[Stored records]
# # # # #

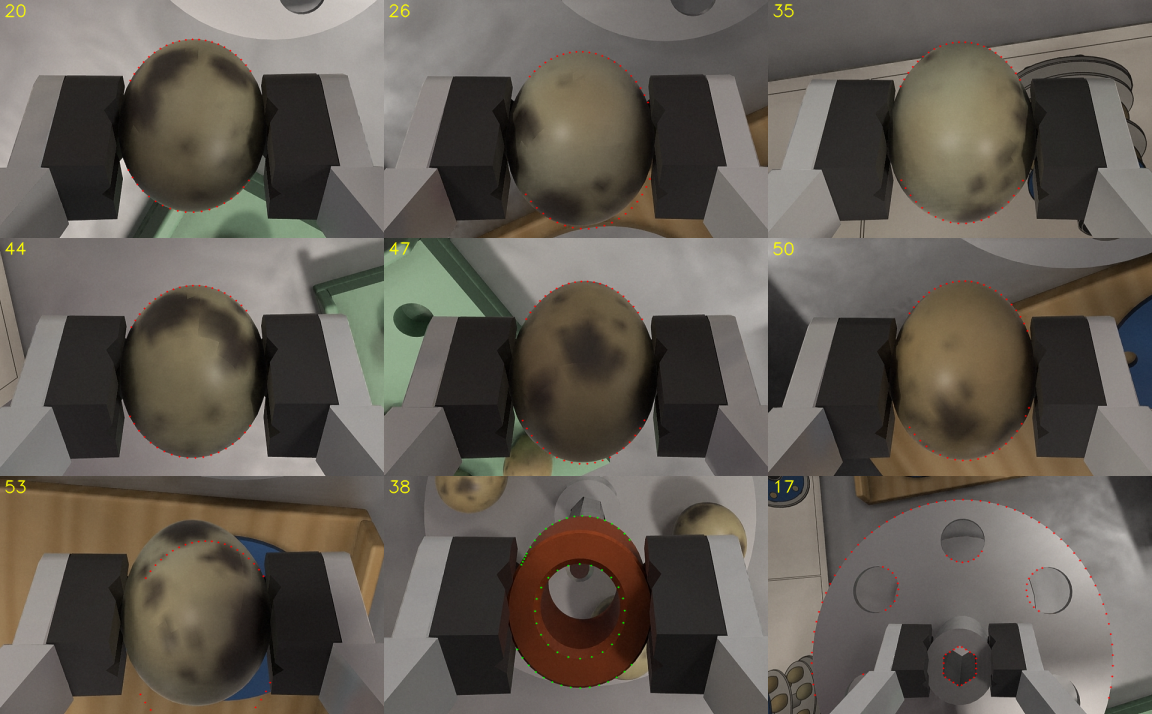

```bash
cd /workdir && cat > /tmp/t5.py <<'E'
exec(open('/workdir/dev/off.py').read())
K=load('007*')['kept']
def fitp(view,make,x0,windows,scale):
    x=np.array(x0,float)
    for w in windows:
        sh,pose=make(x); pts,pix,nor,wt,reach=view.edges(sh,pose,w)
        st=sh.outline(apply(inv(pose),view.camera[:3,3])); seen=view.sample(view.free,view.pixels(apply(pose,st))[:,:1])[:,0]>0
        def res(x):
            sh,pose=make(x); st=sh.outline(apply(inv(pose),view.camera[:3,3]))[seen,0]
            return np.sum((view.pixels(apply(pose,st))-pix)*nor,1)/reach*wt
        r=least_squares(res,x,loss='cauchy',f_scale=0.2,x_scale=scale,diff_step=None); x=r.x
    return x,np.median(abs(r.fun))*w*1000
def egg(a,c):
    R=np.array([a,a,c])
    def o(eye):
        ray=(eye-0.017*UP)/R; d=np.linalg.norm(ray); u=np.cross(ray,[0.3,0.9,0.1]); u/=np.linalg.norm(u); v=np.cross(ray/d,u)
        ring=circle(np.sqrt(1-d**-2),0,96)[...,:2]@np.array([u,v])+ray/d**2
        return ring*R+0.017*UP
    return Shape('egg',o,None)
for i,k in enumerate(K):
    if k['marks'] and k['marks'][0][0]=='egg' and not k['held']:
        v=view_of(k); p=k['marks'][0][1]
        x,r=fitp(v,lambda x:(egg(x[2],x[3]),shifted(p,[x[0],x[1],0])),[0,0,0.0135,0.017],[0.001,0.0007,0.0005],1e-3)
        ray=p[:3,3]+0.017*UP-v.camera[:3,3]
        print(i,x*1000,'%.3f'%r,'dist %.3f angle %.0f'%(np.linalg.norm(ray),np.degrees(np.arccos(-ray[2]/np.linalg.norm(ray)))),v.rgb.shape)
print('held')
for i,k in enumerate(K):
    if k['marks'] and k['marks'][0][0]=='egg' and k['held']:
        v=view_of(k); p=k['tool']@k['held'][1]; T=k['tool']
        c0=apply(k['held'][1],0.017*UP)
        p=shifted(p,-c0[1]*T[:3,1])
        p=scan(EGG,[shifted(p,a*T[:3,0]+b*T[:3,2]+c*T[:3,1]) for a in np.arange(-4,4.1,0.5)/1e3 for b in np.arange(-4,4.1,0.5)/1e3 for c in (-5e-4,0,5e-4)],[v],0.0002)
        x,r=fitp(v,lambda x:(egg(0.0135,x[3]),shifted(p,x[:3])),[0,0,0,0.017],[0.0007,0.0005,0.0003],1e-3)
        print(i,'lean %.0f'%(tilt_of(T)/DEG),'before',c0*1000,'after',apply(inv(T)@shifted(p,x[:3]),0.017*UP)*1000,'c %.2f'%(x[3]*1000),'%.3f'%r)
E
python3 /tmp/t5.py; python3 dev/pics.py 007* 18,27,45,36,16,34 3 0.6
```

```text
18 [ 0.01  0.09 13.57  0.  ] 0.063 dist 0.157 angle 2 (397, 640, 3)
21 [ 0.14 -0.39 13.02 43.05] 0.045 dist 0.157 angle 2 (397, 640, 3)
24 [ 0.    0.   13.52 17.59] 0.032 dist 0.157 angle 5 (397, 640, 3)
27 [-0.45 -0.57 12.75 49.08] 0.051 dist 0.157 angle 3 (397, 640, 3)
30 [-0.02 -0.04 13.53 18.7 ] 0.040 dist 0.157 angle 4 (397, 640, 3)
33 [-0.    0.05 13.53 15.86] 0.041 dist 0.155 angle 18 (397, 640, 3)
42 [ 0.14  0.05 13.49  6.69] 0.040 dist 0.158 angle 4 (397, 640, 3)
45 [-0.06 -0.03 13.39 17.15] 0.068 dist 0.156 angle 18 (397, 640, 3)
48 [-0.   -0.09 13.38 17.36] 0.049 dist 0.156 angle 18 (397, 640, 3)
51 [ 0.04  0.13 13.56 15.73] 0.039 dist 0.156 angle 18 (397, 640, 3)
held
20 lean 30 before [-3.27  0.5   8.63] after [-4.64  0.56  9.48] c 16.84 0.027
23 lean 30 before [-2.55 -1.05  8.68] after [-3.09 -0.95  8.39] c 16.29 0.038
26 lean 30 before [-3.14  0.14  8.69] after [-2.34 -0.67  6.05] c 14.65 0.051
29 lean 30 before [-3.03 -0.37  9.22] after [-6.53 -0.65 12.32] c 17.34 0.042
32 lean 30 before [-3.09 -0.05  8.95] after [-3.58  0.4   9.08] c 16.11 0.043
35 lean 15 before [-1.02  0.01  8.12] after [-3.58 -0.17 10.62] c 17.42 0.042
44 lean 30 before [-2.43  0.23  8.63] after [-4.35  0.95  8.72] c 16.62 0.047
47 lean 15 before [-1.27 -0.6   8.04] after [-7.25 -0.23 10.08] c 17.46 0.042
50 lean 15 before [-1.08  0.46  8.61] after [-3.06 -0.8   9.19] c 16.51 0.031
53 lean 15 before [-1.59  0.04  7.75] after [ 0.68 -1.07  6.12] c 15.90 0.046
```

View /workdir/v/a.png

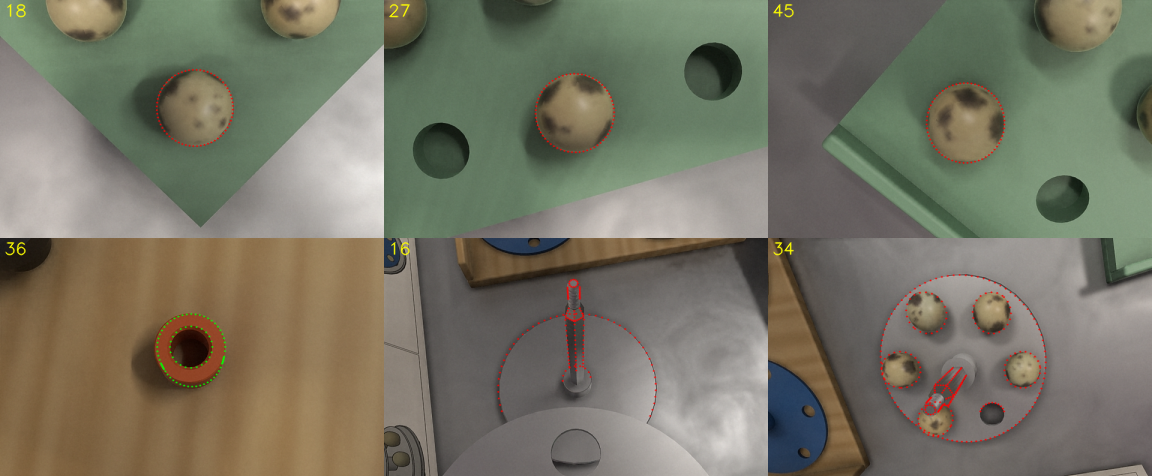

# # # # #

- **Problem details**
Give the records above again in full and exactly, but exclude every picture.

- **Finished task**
```bash
cd /workdir && cat > /tmp/t5.py <<'E'
exec(open('/workdir/dev/off.py').read())
K=load('007*')['kept']
def fitp(view,make,x0,windows,scale):
    x=np.array(x0,float)
    for w in windows:
        sh,pose=make(x); pts,pix,nor,wt,reach=view.edges(sh,pose,w)
        st=sh.outline(apply(inv(pose),view.camera[:3,3])); seen=view.sample(view.free,view.pixels(apply(pose,st))[:,:1])[:,0]>0
        def res(x):
            sh,pose=make(x); st=sh.outline(apply(inv(pose),view.camera[:3,3]))[seen,0]
            return np.sum((view.pixels(apply(pose,st))-pix)*nor,1)/reach*wt
        r=least_squares(res,x,loss='cauchy',f_scale=0.2,x_scale=scale,diff_step=None); x=r.x
    return x,np.median(abs(r.fun))*w*1000
def egg(a,c):
    R=np.array([a,a,c])
    def o(eye):
        ray=(eye-0.017*UP)/R; d=np.linalg.norm(ray); u=np.cross(ray,[0.3,0.9,0.1]); u/=np.linalg.norm(u); v=np.cross(ray/d,u)
        ring=circle(np.sqrt(1-d**-2),0,96)[...,:2]@np.array([u,v])+ray/d**2
        return ring*R+0.017*UP
    return Shape('egg',o,None)
for i,k in enumerate(K):
    if k['marks'] and k['marks'][0][0]=='egg' and not k['held']:
        v=view_of(k); p=k['marks'][0][1]
        x,r=fitp(v,lambda x:(egg(x[2],x[3]),shifted(p,[x[0],x[1],0])),[0,0,0.0135,0.017],[0.001,0.0007,0.0005],1e-3)
        ray=p[:3,3]+0.017*UP-v.camera[:3,3]
        print(i,x*1000,'%.3f'%r,'dist %.3f angle %.0f'%(np.linalg.norm(ray),np.degrees(np.arccos(-ray[2]/np.linalg.norm(ray)))),v.rgb.shape)
print('held')
for i,k in enumerate(K):
    if k['marks'] and k['marks'][0][0]=='egg' and k['held']:
        v=view_of(k); p=k['tool']@k['held'][1]; T=k['tool']
        c0=apply(k['held'][1],0.017*UP)
        p=shifted(p,-c0[1]*T[:3,1])
        p=scan(EGG,[shifted(p,a*T[:3,0]+b*T[:3,2]+c*T[:3,1]) for a in np.arange(-4,4.1,0.5)/1e3 for b in np.arange(-4,4.1,0.5)/1e3 for c in (-5e-4,0,5e-4)],[v],0.0002)
        x,r=fitp(v,lambda x:(egg(0.0135,x[3]),shifted(p,x[:3])),[0,0,0,0.017],[0.0007,0.0005,0.0003],1e-3)
        print(i,'lean %.0f'%(tilt_of(T)/DEG),'before',c0*1000,'after',apply(inv(T)@shifted(p,x[:3]),0.017*UP)*1000,'c %.2f'%(x[3]*1000),'%.3f'%r)
E
python3 /tmp/t5.py; python3 dev/pics.py 007* 18,27,45,36,16,34 3 0.6
```

```text
18 [ 0.01  0.09 13.57  0.  ] 0.063 dist 0.157 angle 2 (397, 640, 3)
21 [ 0.14 -0.39 13.02 43.05] 0.045 dist 0.157 angle 2 (397, 640, 3)
24 [ 0.    0.   13.52 17.59] 0.032 dist 0.157 angle 5 (397, 640, 3)
27 [-0.45 -0.57 12.75 49.08] 0.051 dist 0.157 angle 3 (397, 640, 3)
30 [-0.02 -0.04 13.53 18.7 ] 0.040 dist 0.157 angle 4 (397, 640, 3)
33 [-0.    0.05 13.53 15.86] 0.041 dist 0.155 angle 18 (397, 640, 3)
42 [ 0.14  0.05 13.49  6.69] 0.040 dist 0.158 angle 4 (397, 640, 3)
45 [-0.06 -0.03 13.39 17.15] 0.068 dist 0.156 angle 18 (397, 640, 3)
48 [-0.   -0.09 13.38 17.36] 0.049 dist 0.156 angle 18 (397, 640, 3)
51 [ 0.04  0.13 13.56 15.73] 0.039 dist 0.156 angle 18 (397, 640, 3)
held
20 lean 30 before [-3.27  0.5   8.63] after [-4.64  0.56  9.48] c 16.84 0.027
23 lean 30 before [-2.55 -1.05  8.68] after [-3.09 -0.95  8.39] c 16.29 0.038
26 lean 30 before [-3.14  0.14  8.69] after [-2.34 -0.67  6.05] c 14.65 0.051
29 lean 30 before [-3.03 -0.37  9.22] after [-6.53 -0.65 12.32] c 17.34 0.042
32 lean 30 before [-3.09 -0.05  8.95] after [-3.58  0.4   9.08] c 16.11 0.043
35 lean 15 before [-1.02  0.01  8.12] after [-3.58 -0.17 10.62] c 17.42 0.042
44 lean 30 before [-2.43  0.23  8.63] after [-4.35  0.95  8.72] c 16.62 0.047
47 lean 15 before [-1.27 -0.6   8.04] after [-7.25 -0.23 10.08] c 17.46 0.042
50 lean 15 before [-1.08  0.46  8.61] after [-3.06 -0.8   9.19] c 16.51 0.031
53 lean 15 before [-1.59  0.04  7.75] after [ 0.68 -1.07  6.12] c 15.90 0.046
```

View /workdir/v/a.png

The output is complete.